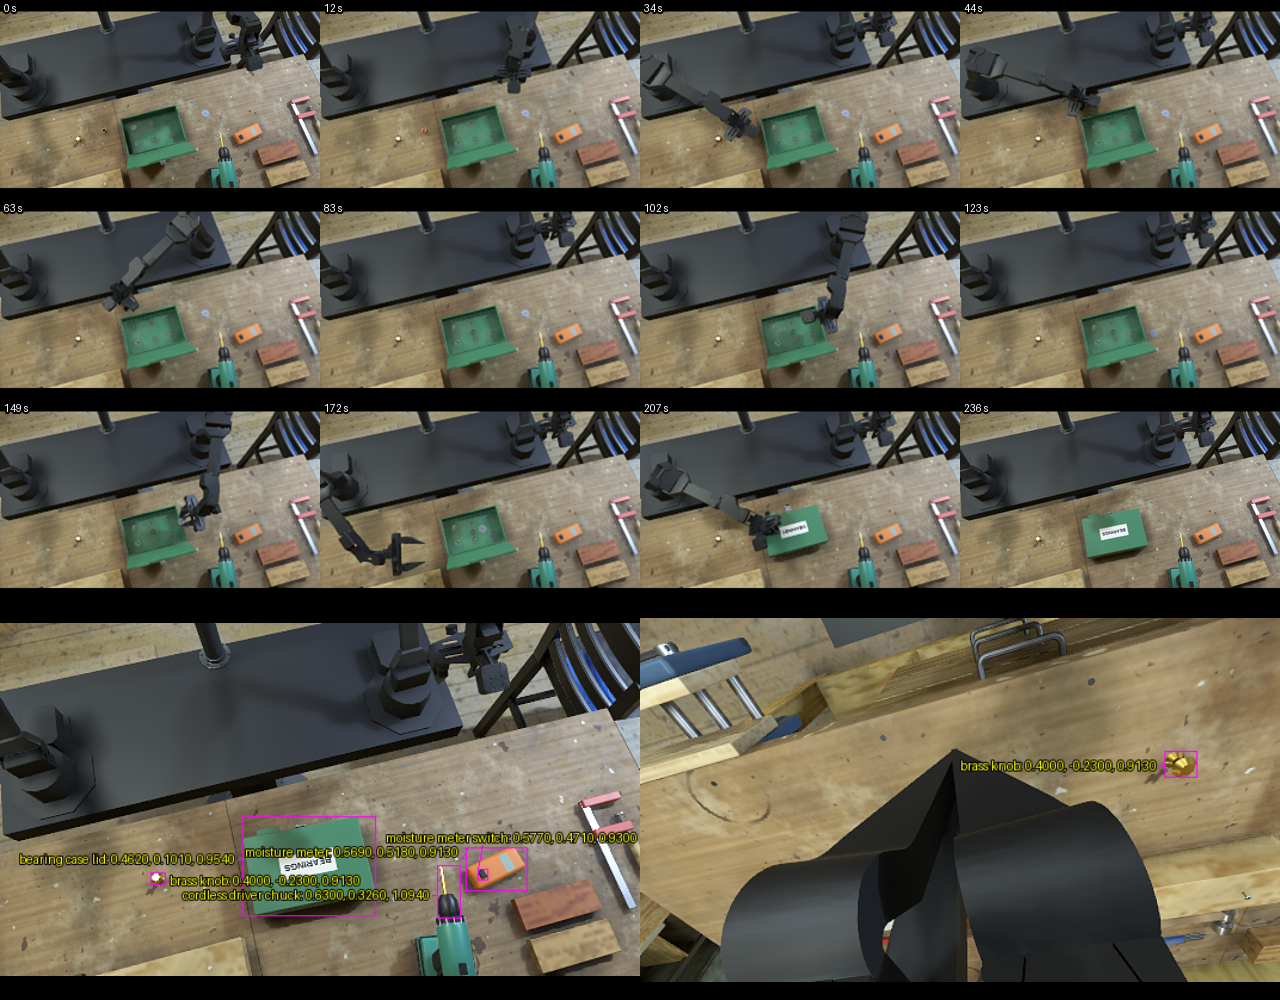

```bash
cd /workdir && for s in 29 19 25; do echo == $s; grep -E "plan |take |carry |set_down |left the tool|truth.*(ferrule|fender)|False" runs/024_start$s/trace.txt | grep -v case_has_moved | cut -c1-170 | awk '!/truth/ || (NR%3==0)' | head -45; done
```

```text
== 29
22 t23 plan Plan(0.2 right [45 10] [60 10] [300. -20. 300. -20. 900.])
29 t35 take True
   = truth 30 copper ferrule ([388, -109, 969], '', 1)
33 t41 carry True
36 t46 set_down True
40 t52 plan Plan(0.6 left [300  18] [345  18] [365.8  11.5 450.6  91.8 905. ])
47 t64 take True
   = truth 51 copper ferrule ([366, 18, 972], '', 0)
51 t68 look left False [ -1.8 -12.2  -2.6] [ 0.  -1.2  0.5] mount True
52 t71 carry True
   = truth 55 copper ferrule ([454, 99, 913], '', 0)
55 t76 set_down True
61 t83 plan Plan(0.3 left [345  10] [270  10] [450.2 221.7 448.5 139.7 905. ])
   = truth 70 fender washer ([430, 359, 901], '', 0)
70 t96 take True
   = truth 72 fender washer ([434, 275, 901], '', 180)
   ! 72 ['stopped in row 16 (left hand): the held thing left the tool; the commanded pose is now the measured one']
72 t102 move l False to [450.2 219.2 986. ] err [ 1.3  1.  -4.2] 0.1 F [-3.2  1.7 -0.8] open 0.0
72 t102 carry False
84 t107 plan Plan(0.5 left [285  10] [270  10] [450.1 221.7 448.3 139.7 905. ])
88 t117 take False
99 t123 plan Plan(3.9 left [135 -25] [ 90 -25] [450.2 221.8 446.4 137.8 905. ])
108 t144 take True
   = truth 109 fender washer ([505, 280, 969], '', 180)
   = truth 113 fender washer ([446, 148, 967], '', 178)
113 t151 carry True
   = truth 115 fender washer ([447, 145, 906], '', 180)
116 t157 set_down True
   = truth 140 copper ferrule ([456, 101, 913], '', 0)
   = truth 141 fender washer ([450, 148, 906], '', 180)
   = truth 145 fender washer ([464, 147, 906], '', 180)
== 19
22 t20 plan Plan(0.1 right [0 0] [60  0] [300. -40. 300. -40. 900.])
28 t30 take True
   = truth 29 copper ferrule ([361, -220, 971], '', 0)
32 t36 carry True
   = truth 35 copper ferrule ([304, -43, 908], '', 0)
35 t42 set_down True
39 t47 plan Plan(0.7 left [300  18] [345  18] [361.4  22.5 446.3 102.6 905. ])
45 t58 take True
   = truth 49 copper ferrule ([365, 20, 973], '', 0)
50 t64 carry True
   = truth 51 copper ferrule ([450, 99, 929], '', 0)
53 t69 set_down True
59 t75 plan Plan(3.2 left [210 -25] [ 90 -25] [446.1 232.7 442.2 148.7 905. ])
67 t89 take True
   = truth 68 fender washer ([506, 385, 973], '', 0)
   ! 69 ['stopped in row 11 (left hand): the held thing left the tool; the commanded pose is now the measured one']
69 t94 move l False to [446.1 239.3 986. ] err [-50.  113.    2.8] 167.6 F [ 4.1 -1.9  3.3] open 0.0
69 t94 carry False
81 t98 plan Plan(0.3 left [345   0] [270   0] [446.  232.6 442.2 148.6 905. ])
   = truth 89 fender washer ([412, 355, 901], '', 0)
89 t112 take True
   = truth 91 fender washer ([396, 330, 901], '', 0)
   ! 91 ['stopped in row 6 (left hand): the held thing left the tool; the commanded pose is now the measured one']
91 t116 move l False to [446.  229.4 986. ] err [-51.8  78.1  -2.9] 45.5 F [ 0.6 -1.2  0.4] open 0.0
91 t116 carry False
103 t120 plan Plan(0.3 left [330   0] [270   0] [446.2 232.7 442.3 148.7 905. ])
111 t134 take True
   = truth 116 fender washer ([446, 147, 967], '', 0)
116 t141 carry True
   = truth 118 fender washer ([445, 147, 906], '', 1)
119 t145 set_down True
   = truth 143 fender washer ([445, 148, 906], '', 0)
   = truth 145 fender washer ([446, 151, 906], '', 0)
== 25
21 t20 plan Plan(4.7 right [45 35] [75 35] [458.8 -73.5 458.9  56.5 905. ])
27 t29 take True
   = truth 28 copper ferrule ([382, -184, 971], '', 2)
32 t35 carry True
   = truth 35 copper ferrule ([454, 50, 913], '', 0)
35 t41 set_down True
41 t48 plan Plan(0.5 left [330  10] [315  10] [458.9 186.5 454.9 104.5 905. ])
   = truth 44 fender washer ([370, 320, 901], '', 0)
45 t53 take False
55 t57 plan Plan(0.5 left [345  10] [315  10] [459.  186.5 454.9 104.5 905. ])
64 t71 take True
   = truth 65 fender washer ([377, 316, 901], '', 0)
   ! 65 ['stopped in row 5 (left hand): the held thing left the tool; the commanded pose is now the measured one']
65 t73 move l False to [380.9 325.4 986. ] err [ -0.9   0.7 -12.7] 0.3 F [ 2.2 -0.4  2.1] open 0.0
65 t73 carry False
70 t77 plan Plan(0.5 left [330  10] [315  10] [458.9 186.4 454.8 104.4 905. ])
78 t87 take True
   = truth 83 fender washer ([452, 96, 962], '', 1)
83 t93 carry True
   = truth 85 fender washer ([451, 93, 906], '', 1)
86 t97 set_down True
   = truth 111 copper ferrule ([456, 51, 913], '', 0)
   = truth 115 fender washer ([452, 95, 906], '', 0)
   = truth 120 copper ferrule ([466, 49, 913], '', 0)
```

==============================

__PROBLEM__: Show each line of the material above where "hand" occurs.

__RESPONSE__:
   ! 72 ['stopped in row 16 (left hand): the held thing left the tool; the commanded pose is now the measured one']
   ! 69 ['stopped in row 11 (left hand): the held thing left the tool; the commanded pose is now the measured one']
   ! 91 ['stopped in row 6 (left hand): the held thing left the tool; the commanded pose is now the measured one']
   ! 65 ['stopped in row 5 (left hand): the held thing left the tool; the commanded pose is now the measured one']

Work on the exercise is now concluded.